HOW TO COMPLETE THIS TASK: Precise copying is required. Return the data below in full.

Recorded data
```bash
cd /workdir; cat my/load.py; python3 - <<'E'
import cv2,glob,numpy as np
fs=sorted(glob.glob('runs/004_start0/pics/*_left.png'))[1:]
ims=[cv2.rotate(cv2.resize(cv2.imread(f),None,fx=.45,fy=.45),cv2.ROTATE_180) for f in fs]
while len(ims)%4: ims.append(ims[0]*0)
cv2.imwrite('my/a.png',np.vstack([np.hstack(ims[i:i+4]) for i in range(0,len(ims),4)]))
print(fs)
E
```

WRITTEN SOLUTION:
```bash
cd /workdir; cat my/load.py; python3 - <<'E'
import cv2,glob,numpy as np
fs=sorted(glob.glob('runs/004_start0/pics/*_left.png'))[1:]
ims=[cv2.rotate(cv2.resize(cv2.imread(f),None,fx=.45,fy=.45),cv2.ROTATE_180) for f in fs]
while len(ims)%4: ims.append(ims[0]*0)
cv2.imwrite('my/a.png',np.vstack([np.hstack(ims[i:i+4]) for i in range(0,len(ims),4)]))
print(fs)
E
```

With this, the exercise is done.